Once a person understands what makes variable annuities unique today as a retirement vehicle, it becomes somewhat easier to narrow down the choices as to where to buy them.  Today, many people are reeling from the devastating effects of recent market declines but they still seek upside growth for their retirement funds. 

The resurgence of variable annuities can be attributed to their unique characteristics that enable investors to strike a balance between their desires for higher returns with their reduced tolerance for market risk.  When this is understood, variable annuities become a viable choice for many investors.

There are two main differentiators of today’s variable annuities that should be used to narrow your search for finding the top variable annuity: Investment performance and expenses.

Investment Performance

Also referred to as subaccounts, separate accounts are similar to mutual funds in that they are comprised of various portfolios of stocks, bonds, stocks and bonds, fixed yield instruments and cash.  Each portfolio is professionally managed to achieve rates of returns that are commensurate with the underlying investment objectives of the portfolio. 

The real differentiation with subaccounts is the effectiveness of the portfolio managers.  As with any professionally managed account, past investment performance is the only true indication of the potential future performance.  There should be, at least, a 10 year track record for each portfolio that can be compared to the performance of others. 

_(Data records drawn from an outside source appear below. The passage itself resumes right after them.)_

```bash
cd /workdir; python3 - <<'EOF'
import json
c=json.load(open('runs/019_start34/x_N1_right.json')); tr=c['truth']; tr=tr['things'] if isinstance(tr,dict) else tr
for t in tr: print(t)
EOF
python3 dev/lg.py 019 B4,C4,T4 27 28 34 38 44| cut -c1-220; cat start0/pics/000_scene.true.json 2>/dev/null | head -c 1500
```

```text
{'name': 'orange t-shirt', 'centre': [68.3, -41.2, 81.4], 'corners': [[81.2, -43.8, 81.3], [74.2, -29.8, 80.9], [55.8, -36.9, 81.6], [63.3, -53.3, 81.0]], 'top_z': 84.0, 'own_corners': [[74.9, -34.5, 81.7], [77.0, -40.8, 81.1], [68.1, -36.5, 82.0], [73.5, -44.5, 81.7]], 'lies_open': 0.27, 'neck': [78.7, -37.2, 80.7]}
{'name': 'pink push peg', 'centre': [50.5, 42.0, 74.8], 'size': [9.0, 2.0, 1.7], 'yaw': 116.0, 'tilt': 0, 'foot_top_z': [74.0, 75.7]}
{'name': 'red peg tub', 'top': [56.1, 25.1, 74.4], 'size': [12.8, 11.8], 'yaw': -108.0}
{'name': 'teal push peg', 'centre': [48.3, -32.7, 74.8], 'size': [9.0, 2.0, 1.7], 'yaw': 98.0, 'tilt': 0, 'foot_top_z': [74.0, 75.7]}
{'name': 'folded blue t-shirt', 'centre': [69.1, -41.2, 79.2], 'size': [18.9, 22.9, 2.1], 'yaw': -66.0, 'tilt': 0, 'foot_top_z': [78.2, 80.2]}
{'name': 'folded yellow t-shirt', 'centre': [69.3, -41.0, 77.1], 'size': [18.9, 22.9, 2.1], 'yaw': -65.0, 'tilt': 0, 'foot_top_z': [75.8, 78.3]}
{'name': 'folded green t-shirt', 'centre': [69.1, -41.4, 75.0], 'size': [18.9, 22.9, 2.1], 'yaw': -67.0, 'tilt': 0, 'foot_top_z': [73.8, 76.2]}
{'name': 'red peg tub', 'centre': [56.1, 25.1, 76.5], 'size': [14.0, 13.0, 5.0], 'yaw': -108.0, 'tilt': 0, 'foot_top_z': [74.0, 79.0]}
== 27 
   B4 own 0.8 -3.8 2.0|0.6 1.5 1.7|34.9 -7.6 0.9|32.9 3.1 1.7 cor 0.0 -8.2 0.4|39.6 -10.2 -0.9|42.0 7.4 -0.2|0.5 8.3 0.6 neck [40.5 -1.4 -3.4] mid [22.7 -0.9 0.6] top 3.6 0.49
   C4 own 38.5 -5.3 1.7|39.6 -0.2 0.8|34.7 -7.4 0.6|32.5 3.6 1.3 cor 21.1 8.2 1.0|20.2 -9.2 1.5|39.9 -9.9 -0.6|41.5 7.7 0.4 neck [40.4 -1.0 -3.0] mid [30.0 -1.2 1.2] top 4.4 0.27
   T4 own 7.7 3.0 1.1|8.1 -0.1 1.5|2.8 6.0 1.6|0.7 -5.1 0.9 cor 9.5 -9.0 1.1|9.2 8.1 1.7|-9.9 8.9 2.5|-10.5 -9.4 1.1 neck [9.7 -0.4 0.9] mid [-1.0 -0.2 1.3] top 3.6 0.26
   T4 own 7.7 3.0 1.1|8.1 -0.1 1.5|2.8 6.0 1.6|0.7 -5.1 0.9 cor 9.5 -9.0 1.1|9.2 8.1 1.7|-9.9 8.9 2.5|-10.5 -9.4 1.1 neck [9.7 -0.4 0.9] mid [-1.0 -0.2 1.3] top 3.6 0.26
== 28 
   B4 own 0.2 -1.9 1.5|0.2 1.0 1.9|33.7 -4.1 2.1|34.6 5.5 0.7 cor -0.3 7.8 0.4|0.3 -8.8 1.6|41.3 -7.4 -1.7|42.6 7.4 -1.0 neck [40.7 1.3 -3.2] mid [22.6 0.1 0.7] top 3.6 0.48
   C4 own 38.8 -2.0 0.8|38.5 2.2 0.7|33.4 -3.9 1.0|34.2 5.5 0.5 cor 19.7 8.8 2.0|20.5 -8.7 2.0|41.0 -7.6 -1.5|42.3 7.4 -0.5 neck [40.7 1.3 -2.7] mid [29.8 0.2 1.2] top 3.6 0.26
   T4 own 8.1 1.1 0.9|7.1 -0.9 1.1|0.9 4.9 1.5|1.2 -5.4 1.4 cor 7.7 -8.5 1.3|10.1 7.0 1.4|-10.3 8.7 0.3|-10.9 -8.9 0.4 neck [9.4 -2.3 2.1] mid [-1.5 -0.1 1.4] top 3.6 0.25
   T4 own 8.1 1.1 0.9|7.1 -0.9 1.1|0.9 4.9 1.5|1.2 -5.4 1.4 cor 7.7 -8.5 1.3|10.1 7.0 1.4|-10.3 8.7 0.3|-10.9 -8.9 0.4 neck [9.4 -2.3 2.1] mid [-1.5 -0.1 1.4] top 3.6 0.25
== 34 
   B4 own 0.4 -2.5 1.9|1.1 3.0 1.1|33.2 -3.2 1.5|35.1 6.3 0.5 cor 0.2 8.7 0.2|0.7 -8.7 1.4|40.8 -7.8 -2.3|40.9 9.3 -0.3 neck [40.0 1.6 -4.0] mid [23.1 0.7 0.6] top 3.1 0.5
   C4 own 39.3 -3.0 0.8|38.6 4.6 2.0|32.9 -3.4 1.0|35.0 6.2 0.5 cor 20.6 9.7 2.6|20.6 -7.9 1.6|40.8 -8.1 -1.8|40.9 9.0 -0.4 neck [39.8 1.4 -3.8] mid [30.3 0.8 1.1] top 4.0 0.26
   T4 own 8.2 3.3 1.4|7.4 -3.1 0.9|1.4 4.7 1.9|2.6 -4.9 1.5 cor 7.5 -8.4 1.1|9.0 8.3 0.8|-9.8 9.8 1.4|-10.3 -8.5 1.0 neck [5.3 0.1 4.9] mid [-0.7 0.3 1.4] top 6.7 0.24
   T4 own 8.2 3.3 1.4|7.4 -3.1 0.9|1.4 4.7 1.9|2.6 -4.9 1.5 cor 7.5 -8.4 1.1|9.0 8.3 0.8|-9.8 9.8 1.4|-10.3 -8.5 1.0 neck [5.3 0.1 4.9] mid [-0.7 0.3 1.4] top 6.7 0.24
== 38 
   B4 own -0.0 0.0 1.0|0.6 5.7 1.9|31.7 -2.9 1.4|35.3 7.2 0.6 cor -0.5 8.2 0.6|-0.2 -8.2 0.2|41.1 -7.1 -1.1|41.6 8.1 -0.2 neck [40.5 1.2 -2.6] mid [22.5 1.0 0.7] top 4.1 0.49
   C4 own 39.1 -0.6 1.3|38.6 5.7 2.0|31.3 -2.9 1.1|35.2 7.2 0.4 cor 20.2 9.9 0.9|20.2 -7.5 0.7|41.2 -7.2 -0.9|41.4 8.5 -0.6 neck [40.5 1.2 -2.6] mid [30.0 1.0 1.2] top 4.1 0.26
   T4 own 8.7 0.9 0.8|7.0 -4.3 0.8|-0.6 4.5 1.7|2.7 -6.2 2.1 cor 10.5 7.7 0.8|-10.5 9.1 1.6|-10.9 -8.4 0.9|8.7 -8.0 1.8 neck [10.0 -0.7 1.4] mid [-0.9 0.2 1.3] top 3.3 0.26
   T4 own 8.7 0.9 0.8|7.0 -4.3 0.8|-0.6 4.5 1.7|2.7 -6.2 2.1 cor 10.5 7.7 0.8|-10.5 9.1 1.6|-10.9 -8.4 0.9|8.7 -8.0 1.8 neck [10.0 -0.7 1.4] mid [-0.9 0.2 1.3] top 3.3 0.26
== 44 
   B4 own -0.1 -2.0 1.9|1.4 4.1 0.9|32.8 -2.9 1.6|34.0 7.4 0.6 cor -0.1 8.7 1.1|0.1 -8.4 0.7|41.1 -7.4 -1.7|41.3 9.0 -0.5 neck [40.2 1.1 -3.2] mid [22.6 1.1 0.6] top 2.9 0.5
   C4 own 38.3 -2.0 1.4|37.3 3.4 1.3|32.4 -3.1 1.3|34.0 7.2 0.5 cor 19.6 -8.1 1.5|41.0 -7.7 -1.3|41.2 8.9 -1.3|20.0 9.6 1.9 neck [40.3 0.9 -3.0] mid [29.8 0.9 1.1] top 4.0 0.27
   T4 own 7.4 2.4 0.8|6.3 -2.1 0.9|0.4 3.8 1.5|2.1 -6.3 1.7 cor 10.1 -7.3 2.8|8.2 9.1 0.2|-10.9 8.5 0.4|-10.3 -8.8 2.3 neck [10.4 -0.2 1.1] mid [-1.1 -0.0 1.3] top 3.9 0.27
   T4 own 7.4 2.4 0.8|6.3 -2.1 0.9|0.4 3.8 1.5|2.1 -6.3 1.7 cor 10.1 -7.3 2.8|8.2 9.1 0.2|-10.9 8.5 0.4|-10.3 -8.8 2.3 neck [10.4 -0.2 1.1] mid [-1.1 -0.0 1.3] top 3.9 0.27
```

It is important to seek those variable annuities that offer a broad range of separate account portfolios and that have a track record of solid returns in up markets and of outperforming the indexes in down markets.

Some annuity providers have teamed with leading mutual fund managers, such as Vanguard and Janus, to offer proven performance within the secure confines of their variable annuities.  In any case, a thorough review of the separate accounts investment performance should be the first point of comparison.

Loads and Expenses

Long term investment returns can be impeded, or, even negated, by the on-going expenses that are inherent in most variable annuities.  Critics often point to the higher expenses of variable annuities (averaging 1.8%) as compared to mutual fund expenses (1% average).  Proponents point out that these expenses, including investment management fees and mortality charges, are more than offset by the tax favored treatment on the growth and the added security of return of principal and guaranteed lifetime income.

Another oft-criticized aspect of some variable annuity products if that they include a sales charge (load) which can reduce the amount of money that actually goes to work in the subaccounts.  In response, no-load variable annuity products were introduced. In fact, there are now variable annuity products with no sales charges and reduced expenses. 

While these may seem more attractive on the surface, you should be aware that lower cost annuities may not provide the same level of features, guarantees and service that make variable annuities an attractive investment alternative. For instance many no-load variable annuities don’t offer living income benefits, guaranteed minimum income benefits that mitigate the market risk associated with the investment accounts. 

In addition, most no-load annuity providers, which sell their products directly to investors, do not provide much in the way of service or support which could be very important as your situation may dictate that adjustments be made in your subaccounts or annuity options. 

Most investors might do better, in the long run, with the additional service and support provided by loaded annuity providers that provide more product education, planning assistance, asset allocation assistance as well as on-going consultation and service which may be important as your situation changes.  For many, the additional .5% or 1% in fees is worth the additional service and support.

Even if you determine that you’re are willing and able to forgo the additional guarantees, benefits, service and support of loaded variable annuities, you should look at some of their top performers because, if their returns care substantially better than top performing no load annuities, they may be able offset their higher fees with higher returns.


The decision as to where to buy top variable annuities should come down to two main issues: 1) Selecting only those variable annuities that have a demonstrative, long term track record of consistently solid performance and 2) determining whether you have the knowledge and inclination to manage your variable annuity contract in the face of your changing financial situation as well as market fluctuations.